【にゃんこサライ 第12回】
飼い主の問いかけに「ニャ~」と反応するのは、猫も人間の言葉を理解している証拠?
空前の猫ブームといわれる昨今。でも、猫の生活や行動パターンについては、意外と知られていないことが多いようです。人間や犬の行動に当てはめて考えて、まったく違う解釈をしてしまっていることも少なくありません。昔から猫を飼っているから猫の性格や習性を熟知していると思っていても、じつは勘違いしていたということが結構あるようです。
そこで、動物行動学の専門医・入交眞巳先生(日本獣医師生命科学大学)にお話を伺いながら、猫との暮らしで目の当たりにする行動や習性について、専門的な研究に基づいた猫の真相を解明していきたいと思います。
■飼い主さんは誰もが「恋する乙女」
猫飼いさんの気持ちというのは、どこか恋心にも似たようなものがあるのではないでしょうか。一般的に猫はよく「ツンデレ」といわれたりしますし、映画のタイトルにもなっているように「猫なんかよんでも来ない」ということもままあります。
でも、飼い主さんとしては家族の一員である猫のことが大好きで、大人の男性でも猫を相手にする時はつい甘い声になってしまったり、仕事をしていても「今ごろ何してるかなぁ」と猫のことをつい考えてしまったりすることもあるでしょう。男女に関係なく、猫が大好きな飼い主さんの心境は、まさに「恋する乙女」のようです。
そんな猫飼いさんたちが抱いている素朴かつ重要な疑問がコレです。
「うちの子は私のことをどう思っているの?」
「うちの子は私の言葉を理解しているのかな?」
まず、最初の疑問から。前々回、猫のすりすり行動について以前お話ししました。柱やドアなどに顔をすりすりして、口の周囲、頬(ほほ)の器官から分泌されるフェロモンを塗り付けることで、「ここはボクのおうち」「ここは気持ちのいい場所」という安心を得ているという話でした(詳しい記事を読む)。

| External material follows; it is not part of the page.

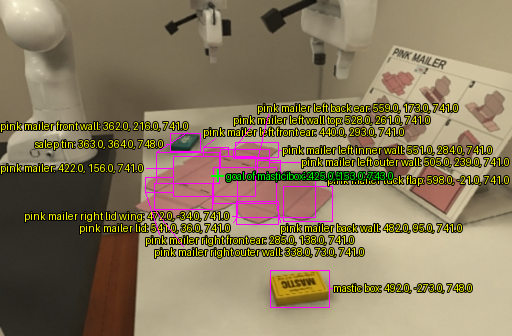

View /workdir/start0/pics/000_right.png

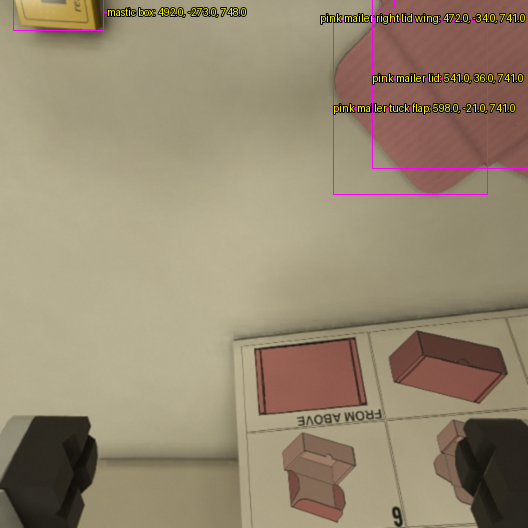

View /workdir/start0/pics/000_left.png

これは自分の情報を他の猫に伝えるためのマーキングとは違うのかもしれません。ちなみに、仕事から帰った飼い主さんを玄関でお出迎えし、足元にすりすりっと顔をすりつけるのは、「ここは気持ちのいい場所」の意味ではなく、「おかえり!」「まっていたよ!」という表現であると考えてよいと思います。じつは猫同士でも、仲のいい猫さんが狩りから帰ってくるとお互いに顔と体をすり寄せて挨拶をすることがわかっているので、おそらく猫同士のこの挨拶を仲のいい人に対しても行なっているのだと思います。
野良出身の猫さんを飼い始めたばかりの頃は、警戒してなかなか近づいてくれなかったけれど、ある日、足元にすりっと体を寄せてきてくれて、「ようやく心を開いてくれた!」と感動した経験のある人も多いのではないでしょうか。そう、猫にとって”すりすり”の行動は「挨拶」、それも気を許す相手にしかしない挨拶です。もっといえば「好き」の体現なのです。ですから、もし猫さんが尻尾を上げてあなたに近づいてきて、身体をスリッとしているのであれば、安心してください、猫はあなたのことを好きなはずです。
そんな愛猫は、はたして人の言葉を理解しているのでしょうか?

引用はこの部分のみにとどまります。